Een geplande voltrekking van het vonnis werd tot tweemaal toe uitgesteld.[10] Soei kreeg op 15 januari 2015 te horen dat zijn gratieverzoek definitief was afgewezen en dat de executie aanstaande was.[11] Volgens de wet in Indonesië moet een voltrekking van een doodvonnis drie dagen van tevoren aan de veroordeelde worden meegedeeld. Laatste pogingen van de Nederlandse overheid om de executie opnieuw af te gelasten, mochten niet baten. Zelfs een interventie van premier Mark Rutte en koning Willem Alexander had geen effect.[10]

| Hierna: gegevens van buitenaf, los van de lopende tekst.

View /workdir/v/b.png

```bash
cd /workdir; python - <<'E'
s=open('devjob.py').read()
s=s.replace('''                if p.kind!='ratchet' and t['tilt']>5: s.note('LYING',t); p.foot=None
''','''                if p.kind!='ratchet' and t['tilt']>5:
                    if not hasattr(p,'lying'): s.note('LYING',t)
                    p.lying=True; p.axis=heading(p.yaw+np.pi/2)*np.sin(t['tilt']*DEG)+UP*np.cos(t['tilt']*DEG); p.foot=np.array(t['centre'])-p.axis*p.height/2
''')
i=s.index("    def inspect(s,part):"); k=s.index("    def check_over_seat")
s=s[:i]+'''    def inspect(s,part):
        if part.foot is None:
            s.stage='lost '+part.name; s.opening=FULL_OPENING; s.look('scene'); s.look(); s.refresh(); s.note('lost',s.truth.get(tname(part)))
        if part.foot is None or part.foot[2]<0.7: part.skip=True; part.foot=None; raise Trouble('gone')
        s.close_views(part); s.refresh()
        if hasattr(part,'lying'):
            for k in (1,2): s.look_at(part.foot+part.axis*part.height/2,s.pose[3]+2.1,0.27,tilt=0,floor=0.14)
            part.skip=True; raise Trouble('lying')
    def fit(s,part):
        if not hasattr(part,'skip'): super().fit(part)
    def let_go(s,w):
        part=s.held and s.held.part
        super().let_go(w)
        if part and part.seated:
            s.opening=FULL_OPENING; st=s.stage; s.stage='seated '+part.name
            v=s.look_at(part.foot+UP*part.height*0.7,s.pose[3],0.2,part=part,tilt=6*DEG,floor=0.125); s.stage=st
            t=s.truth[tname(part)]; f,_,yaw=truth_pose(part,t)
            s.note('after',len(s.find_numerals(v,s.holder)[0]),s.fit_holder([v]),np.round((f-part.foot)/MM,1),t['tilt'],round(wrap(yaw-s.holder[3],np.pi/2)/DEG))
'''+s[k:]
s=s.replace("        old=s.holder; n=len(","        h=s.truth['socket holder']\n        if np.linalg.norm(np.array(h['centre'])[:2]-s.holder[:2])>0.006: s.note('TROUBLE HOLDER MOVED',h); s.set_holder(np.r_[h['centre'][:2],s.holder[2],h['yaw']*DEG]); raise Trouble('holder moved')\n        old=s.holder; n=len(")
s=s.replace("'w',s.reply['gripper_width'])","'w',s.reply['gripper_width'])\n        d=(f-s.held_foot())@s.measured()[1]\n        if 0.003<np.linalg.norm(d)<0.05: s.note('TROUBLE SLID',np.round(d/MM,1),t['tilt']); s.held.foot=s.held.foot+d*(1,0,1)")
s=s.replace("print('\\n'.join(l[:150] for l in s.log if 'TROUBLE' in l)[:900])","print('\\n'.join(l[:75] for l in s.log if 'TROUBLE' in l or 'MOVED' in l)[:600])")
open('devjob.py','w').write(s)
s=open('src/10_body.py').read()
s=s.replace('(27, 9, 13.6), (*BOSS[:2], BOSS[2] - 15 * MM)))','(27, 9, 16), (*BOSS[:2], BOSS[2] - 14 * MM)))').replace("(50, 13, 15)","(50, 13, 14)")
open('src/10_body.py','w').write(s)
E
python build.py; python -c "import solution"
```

Op 18 januari rond 0:30 lokale tijd (17 januari 18:30 uur Nederlandse tijd) werd Soei samen met vijf andere veroordeelden geëxecuteerd door een vuurpeloton.[12] Eerder die dag had Soei afscheid genomen van zijn Nederlandse advocaat Bart Stapert. Het lichaam van Ang Kiem Soei werd direct na de voltrekking van het doodvonnis gecremeerd, zonder dat de familie het lichaam mocht zien of ritueel wassen.

Als reactie op de voltrekking van het doodvonnis riep de Nederlandse overheid de ambassadeur van Nederland in Indonesië tijdelijk terug voor overleg. Ook werd de Indonesische ambassadeur in Den Haag door minister van Buitenlandse Zaken Koenders op het matje geroepen.